The article gets into that a bit. The proposed idea would be to guarantee the protection of *workers* without necessarily protecting their *jobs* - via retraining, redeployment, generous severance, that kind of thing. The author thinks that might be a way to get a foot in the door for automation without incurring too much union wrath, and points to the automation of the Paris metro as an example of that approach working.
I agree with you in principle, but something something art of the possible something hard boards.
I see that most of the comments on this are saying, “why are you making all these proposals about making the process better instead of just punishing the people I think are to blame?”
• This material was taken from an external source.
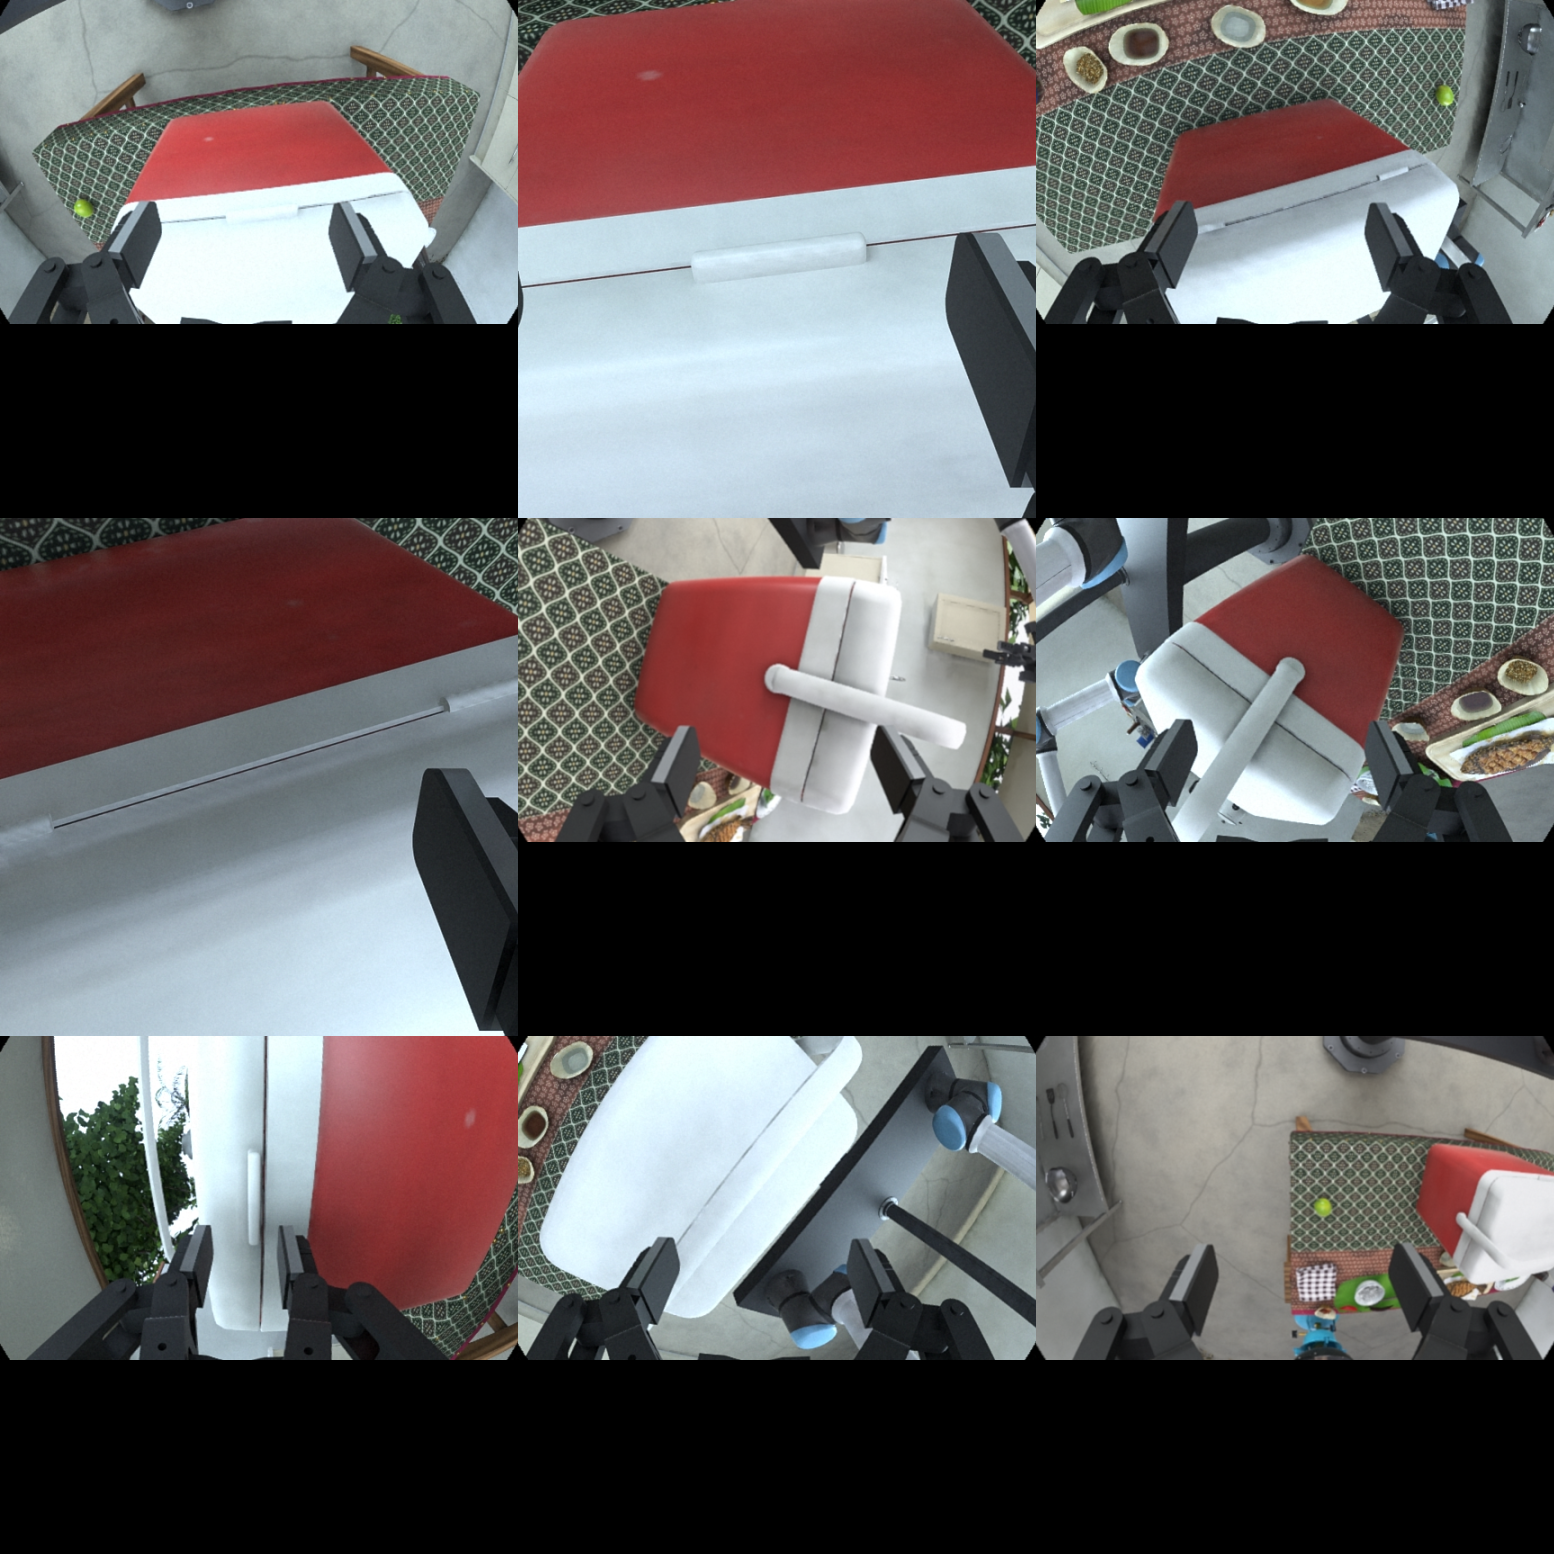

You left the most important item. It’s the lawyers. I suspect that the job of all the environmental groups is really to just say no. To everything. NEPA and the lawyers have been very effective at stopping all sorts of modernization projects.
Unless we somehow curb judicial review and endless lawsuits none of what you proposed will help as long as lawyers have the money to sue.
Refuses to address out of control labor costs driven by union capture. The great railroads weren't built by no-show jobs and mob controlled contracts. Break the unions and make things again
"The great railroads weren't built by no-show jobs and mob controlled contracts."
Agreed on the "no-show jobs" part, but it takes a really selective reading of the history of American railroading to not notice a lot of what, in modern terms, would be considered corruption (both political and breach of fiduciary duty by corporate executives) in contracting.
Based on a quick read of the playbook's introduction, and the Slow Boring summary, I don't see an important point: how do we decide what transit projects we need?
Building bus rapid transit lanes, for example, can disrupt surface traffic for months or years. When buses on existing roads carry handfuls of passengers, what is the business case for BRT?
If a taxpayer investment produces a broad benefit, political support usually follows and third parties can't easily slow things down. If the benefits don't outweigh the direct and opportunity costs, it's easy to delay or derail the project.
Ask Baltimoreans whether the Red Line should get any funding before the Key Bridge is rebuilt.
It's fair but leaves out a major element of cost. Pursuing the wrong projects creates a downward spiral of direct/opportunity costs and insufficient benefits leading to less political support for other projects.
The business case for BRT when existing buses have only handfuls is like the business case for a bridge when only handfuls of people cross the river by boat.
BRT makes taking the bus much more attractive due to enabling high frequency and shorter transit times. You can't judge how many people will take a BRT route based on how many people take the pre-BRT version of the route.
The Flatiron Flyer BRT connecting Boulder to Denver is a good example. Ridership has consistently exceeded expectations and now it's one of the most ridden routes in the Denver area.
The root cause is that too many people are personally invested in the waste and bloat and earn their livings from maintaining and expanding the waste and bloat. At the same time, the people who pay -- mostly taxpayers -- either don't care or don't have access to a mechanism that could reduce the bloat.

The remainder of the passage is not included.